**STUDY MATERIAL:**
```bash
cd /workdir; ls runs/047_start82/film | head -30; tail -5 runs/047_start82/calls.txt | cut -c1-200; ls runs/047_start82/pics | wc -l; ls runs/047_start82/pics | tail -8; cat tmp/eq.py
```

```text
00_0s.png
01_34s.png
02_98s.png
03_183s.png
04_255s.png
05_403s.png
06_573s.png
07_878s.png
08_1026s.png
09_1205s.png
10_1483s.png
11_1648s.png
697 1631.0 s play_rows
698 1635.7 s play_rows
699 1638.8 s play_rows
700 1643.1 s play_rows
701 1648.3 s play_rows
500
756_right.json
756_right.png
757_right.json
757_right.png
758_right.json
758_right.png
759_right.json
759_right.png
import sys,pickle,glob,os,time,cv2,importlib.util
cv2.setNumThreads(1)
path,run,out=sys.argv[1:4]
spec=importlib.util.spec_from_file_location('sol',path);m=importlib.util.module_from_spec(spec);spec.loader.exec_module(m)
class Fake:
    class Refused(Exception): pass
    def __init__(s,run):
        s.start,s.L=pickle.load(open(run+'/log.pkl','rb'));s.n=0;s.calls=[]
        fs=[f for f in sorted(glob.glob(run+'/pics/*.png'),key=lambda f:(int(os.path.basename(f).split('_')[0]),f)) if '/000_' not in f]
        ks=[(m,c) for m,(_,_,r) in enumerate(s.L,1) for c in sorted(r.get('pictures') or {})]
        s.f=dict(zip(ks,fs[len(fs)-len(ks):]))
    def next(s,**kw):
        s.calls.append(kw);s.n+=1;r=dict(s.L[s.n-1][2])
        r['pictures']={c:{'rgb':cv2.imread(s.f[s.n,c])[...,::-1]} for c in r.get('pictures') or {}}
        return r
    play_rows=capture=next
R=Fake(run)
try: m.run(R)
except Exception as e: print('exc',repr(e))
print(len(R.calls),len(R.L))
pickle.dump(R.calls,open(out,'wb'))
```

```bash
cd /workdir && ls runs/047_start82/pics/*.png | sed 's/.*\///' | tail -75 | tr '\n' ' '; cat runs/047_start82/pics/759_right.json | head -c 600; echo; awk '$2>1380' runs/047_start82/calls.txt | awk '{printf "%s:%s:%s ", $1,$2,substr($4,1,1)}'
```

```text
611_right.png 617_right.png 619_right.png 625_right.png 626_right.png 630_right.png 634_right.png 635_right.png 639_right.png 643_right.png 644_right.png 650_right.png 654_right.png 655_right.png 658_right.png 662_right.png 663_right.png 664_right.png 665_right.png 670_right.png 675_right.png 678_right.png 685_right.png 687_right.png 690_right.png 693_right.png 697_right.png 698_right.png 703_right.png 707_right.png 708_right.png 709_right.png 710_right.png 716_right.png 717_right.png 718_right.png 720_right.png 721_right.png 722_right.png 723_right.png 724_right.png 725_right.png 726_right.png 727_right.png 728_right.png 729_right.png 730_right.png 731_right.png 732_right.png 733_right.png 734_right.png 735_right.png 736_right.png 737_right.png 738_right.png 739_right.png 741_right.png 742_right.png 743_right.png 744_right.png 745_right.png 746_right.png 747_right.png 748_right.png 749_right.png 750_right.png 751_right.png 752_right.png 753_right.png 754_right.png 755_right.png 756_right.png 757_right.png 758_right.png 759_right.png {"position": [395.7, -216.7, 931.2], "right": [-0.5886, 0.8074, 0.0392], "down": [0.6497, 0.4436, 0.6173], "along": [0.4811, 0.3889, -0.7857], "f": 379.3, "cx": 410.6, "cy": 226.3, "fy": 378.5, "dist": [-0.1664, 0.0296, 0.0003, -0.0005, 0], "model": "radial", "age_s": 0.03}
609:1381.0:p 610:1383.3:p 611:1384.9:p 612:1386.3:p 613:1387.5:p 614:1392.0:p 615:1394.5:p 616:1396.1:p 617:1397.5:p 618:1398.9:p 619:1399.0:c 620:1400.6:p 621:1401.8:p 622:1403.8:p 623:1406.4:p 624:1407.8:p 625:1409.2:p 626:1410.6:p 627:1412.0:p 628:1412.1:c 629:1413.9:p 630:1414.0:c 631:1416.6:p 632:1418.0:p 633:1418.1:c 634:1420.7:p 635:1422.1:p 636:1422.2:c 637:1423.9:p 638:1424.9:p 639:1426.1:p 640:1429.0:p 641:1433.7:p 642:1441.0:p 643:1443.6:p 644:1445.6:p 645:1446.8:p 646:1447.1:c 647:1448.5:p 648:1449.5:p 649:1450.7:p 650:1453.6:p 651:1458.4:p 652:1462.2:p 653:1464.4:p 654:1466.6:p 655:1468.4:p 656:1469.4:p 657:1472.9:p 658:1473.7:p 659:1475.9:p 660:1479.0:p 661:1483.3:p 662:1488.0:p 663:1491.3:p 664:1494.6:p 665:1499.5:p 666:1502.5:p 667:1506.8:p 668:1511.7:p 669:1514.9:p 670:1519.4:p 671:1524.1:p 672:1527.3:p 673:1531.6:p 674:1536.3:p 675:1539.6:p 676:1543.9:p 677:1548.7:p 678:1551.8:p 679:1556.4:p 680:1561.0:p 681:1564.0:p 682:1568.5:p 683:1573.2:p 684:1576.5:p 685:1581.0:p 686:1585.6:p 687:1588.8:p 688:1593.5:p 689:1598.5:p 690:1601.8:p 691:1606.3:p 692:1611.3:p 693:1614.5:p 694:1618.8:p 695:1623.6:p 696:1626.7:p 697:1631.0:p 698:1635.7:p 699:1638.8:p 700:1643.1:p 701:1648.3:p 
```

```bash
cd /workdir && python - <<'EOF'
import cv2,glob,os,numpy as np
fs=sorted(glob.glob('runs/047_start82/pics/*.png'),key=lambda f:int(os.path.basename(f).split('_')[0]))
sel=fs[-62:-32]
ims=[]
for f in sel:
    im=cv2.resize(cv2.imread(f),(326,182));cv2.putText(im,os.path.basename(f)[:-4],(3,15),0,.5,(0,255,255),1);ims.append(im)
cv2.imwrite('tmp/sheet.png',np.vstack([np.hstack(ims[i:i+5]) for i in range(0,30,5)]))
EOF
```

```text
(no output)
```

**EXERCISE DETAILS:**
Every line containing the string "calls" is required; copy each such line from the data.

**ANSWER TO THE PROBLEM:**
cd /workdir; ls runs/047_start82/film | head -30; tail -5 runs/047_start82/calls.txt | cut -c1-200; ls runs/047_start82/pics | wc -l; ls runs/047_start82/pics | tail -8; cat tmp/eq.py
        s.start,s.L=pickle.load(open(run+'/log.pkl','rb'));s.n=0;s.calls=[]
        s.calls.append(kw);s.n+=1;r=dict(s.L[s.n-1][2])
print(len(R.calls),len(R.L))
pickle.dump(R.calls,open(out,'wb'))
cd /workdir && ls runs/047_start82/pics/*.png | sed 's/.*\///' | tail -75 | tr '\n' ' '; cat runs/047_start82/pics/759_right.json | head -c 600; echo; awk '$2>1380' runs/047_start82/calls.txt | awk '{printf "%s:%s:%s ", $1,$2,substr($4,1,1)}'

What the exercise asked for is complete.